Charlie Turner, supervisor of the programming group at IET-Mediaworks, had created a podcasting website and infrastructure to support other projects. The site was included in the pilot run because it supported the same in-browser playing and file download ability as podcasting in MyUCDavis, but it also allowed users with any MP3 player to subscribe to an RSS feed. After the Fall 2005 pilot run, it was decided that Turner’s application was the better choice.

“We had to create a distribution system from the ground up, which is easy to do on a small scale,” Turner says. “As we scale up for a campus-wide implementation, larger issues arise like the need for an Akamai file server system to handle bandwidth and a method to easily add ID3 tags to the files.”

To ensure adoption by the teaching staff, each step in the process—from recording to uploading the files to distribution—was made as simple as possible to the respective user. The issue of ID3 tags was solved at the server level, while the upload form on the Web uses as much auto fill information as possible. “To upload a new file, an instructor, at minimum, has to input four characters and click three buttons. The process is simple even though the back end is complex,” Kleinschmidt says.

Podcasting has gained so much interest across the University of California system that a session on podcasting was included at this year’s UC Computing Services Conference, a UC-wide gathering for IT staff. “Podcasting had enough visibility to get a time slot,” Turner says. “There is definitely grass roots interest, and with participatory media the possibilities are wide open.”
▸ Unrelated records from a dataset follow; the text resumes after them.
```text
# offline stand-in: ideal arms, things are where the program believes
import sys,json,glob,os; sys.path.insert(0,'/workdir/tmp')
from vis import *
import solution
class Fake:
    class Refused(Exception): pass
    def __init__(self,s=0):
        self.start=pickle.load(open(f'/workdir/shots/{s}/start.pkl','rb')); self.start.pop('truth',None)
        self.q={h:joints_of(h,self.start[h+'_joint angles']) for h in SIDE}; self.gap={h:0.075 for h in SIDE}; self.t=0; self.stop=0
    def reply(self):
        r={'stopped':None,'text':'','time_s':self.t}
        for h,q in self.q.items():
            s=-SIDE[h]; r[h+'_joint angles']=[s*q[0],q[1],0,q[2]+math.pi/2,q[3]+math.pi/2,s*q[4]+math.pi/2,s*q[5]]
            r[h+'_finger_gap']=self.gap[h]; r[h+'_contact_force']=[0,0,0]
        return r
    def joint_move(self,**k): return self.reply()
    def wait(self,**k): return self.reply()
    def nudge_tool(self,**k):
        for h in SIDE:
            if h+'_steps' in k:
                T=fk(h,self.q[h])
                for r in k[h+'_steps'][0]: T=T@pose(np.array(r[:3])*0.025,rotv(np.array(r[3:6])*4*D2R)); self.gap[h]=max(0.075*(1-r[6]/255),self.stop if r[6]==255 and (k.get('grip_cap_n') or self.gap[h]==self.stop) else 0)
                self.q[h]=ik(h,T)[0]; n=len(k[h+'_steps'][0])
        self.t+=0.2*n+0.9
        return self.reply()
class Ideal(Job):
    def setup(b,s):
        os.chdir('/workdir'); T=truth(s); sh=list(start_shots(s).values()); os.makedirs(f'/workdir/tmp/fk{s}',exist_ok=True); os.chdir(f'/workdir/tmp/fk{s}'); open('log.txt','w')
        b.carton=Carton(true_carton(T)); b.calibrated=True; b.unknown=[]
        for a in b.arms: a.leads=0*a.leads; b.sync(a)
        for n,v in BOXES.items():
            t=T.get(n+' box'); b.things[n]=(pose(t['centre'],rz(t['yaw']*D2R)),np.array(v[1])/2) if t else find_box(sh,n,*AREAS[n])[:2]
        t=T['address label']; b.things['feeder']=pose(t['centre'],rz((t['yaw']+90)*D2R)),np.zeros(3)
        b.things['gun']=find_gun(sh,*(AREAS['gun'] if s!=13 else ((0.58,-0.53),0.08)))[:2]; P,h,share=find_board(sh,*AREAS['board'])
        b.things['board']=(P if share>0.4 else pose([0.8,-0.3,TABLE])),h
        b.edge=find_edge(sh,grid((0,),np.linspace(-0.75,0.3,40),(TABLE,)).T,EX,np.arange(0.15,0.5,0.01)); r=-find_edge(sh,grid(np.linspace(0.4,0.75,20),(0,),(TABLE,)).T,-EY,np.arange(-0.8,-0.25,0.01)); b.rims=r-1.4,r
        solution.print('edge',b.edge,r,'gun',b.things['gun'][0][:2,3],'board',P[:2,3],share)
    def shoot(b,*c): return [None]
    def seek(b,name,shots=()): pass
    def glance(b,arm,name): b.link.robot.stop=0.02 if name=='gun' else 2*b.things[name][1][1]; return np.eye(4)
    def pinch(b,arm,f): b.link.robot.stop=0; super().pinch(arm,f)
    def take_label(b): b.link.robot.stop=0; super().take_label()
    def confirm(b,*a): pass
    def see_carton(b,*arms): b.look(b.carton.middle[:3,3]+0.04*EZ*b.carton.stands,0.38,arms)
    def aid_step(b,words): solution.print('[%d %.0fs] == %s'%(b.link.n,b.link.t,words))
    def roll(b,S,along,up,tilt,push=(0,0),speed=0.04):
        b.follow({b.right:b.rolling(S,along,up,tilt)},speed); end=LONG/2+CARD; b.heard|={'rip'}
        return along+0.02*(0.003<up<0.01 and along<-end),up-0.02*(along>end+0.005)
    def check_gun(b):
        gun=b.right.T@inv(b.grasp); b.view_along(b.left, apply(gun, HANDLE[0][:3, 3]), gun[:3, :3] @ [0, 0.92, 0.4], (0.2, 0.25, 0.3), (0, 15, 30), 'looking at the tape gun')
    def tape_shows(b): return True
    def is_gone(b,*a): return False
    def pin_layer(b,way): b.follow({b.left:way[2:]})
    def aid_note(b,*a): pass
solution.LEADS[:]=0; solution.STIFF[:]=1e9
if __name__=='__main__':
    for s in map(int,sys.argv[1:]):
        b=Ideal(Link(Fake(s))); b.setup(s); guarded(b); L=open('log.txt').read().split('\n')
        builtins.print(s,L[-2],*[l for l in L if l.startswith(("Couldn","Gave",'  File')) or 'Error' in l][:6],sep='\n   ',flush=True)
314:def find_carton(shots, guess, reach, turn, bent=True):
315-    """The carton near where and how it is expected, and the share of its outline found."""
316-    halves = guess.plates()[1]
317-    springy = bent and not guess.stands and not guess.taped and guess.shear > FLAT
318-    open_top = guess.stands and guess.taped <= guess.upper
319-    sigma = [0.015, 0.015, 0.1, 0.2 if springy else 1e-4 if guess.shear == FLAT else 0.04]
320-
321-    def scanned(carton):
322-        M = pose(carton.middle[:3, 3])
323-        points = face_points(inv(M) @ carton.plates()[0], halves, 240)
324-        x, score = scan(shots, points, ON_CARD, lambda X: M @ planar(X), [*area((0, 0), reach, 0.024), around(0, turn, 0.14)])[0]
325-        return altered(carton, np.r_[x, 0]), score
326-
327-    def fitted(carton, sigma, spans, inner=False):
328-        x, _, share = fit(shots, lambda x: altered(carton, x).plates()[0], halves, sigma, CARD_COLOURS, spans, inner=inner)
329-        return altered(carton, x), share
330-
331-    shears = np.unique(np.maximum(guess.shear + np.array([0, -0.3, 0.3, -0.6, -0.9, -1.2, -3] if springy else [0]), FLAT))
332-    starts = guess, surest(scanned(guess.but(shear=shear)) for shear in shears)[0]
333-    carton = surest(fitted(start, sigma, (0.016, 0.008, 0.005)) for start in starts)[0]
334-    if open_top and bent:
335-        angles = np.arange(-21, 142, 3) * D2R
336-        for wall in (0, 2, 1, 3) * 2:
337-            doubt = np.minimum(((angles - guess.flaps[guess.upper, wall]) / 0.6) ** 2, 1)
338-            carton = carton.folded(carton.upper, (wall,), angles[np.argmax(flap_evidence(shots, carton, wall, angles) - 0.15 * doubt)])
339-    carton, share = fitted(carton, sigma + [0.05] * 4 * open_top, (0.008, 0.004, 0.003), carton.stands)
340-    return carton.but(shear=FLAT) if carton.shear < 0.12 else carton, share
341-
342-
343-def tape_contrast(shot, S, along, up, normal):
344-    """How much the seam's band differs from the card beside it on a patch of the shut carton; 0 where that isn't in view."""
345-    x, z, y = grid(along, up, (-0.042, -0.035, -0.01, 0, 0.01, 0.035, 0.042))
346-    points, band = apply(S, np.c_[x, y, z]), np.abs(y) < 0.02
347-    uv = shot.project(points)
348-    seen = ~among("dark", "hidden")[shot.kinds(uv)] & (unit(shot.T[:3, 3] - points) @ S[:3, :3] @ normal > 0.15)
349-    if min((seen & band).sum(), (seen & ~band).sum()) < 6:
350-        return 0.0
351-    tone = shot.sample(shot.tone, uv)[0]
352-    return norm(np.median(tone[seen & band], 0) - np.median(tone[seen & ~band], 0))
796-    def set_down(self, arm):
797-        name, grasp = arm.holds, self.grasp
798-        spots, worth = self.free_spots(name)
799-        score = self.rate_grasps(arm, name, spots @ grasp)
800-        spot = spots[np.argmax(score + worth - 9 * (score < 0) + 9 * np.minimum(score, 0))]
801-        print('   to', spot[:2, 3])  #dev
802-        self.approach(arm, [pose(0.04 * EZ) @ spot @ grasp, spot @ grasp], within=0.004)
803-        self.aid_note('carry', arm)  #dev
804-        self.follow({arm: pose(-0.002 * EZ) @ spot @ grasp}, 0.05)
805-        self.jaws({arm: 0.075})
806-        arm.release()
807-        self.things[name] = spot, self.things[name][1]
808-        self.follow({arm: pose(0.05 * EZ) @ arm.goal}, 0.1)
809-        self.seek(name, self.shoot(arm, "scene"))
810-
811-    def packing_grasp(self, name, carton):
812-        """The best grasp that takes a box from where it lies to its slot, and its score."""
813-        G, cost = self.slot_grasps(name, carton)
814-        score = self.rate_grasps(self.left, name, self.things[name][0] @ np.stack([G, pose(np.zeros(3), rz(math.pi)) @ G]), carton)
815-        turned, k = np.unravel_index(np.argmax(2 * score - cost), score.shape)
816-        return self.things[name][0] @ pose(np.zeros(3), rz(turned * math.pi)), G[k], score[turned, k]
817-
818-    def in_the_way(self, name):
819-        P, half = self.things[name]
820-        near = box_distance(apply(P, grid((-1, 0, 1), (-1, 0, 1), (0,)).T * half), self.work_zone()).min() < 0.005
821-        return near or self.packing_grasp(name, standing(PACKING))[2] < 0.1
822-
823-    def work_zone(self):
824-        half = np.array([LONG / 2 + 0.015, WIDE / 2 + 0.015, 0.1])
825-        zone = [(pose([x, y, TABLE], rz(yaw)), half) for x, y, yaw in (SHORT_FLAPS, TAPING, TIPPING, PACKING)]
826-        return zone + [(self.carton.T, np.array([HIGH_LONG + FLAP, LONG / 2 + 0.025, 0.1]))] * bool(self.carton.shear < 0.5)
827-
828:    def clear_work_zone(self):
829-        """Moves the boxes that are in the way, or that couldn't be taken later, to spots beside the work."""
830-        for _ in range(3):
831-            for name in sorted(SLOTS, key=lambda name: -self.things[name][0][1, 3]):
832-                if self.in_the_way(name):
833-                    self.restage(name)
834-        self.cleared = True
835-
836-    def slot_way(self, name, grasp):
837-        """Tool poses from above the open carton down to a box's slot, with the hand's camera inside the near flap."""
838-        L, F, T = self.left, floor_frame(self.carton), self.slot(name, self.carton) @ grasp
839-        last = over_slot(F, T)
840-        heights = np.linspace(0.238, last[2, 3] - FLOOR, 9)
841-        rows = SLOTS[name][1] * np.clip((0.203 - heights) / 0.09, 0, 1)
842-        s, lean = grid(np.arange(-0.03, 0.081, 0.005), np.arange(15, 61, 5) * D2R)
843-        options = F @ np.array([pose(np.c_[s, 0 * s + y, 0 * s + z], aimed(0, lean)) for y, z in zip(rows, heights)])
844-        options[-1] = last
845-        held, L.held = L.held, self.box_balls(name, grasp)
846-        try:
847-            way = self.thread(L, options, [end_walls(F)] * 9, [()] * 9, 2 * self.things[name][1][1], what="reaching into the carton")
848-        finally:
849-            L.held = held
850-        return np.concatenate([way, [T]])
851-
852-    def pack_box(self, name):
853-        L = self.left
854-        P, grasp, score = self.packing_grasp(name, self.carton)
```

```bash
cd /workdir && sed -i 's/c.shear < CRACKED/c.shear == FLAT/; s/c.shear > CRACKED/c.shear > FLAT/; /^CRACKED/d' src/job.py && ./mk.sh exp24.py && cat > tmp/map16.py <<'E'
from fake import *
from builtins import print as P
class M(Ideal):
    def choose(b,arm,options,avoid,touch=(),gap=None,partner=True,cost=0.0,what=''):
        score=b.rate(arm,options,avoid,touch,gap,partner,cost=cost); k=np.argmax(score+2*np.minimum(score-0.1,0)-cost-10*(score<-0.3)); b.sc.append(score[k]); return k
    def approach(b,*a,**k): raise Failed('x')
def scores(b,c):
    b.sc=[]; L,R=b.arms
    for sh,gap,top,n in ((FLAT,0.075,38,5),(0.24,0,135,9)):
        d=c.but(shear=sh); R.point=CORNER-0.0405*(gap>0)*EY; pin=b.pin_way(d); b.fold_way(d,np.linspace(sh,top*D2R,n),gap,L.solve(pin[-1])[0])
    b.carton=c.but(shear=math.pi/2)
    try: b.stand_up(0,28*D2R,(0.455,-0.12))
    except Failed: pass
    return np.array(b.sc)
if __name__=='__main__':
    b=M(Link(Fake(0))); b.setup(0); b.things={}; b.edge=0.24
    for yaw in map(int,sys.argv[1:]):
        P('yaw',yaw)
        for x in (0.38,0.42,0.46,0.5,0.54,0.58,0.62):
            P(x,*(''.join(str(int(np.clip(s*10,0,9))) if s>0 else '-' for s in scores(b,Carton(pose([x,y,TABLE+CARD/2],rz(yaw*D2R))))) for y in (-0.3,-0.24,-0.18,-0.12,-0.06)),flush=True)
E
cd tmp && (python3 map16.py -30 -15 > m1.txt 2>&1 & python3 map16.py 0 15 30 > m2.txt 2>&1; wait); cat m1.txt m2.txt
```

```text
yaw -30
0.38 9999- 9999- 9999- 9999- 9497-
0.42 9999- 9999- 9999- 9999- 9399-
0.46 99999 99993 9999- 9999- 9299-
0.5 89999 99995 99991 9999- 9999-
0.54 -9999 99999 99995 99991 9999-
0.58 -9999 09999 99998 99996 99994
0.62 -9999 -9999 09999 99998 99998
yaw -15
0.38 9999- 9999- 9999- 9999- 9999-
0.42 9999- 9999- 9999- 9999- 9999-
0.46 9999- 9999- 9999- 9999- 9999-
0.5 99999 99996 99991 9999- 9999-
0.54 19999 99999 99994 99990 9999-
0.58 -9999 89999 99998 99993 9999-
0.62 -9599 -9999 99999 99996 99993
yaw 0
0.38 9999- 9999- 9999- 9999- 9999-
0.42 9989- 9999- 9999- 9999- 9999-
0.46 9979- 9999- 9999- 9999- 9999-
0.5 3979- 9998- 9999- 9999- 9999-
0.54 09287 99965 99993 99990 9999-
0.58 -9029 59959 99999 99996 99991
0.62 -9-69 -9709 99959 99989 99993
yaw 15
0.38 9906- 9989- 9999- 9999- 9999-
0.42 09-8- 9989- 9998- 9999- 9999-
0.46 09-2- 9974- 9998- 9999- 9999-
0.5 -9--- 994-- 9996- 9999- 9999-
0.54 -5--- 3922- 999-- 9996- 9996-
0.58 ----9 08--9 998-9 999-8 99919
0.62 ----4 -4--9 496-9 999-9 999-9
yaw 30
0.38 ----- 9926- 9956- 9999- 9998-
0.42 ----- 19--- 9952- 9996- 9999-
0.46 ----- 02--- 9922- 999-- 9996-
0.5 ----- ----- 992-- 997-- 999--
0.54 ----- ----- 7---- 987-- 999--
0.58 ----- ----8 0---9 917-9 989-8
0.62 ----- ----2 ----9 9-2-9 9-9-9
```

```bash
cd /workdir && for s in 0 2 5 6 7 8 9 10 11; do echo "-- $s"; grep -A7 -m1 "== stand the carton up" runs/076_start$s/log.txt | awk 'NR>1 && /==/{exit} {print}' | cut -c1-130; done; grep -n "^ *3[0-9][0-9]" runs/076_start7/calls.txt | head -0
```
Moving forward, the greatest challenge to Turner and Kleinschmidt is a matter of scale. “Are we ready for 25,000 users?” Turner says. “Probably not yet; there is a cost associated to that level of use so we are exploring other technologies like the use of peer-to-peer networks to alleviate bandwidth issues.”

Currently, an average of 13 classes per quarter use the campus podcast system, with more than 4,000 users accessing digital lectures, and more than 50,000 downloads to date. Student surveys found that, on average, half of the students in each class subscribed to their course podcast during the Winter 2006 quarter. By Spring quarter, usage of the system had increased to 69 percent.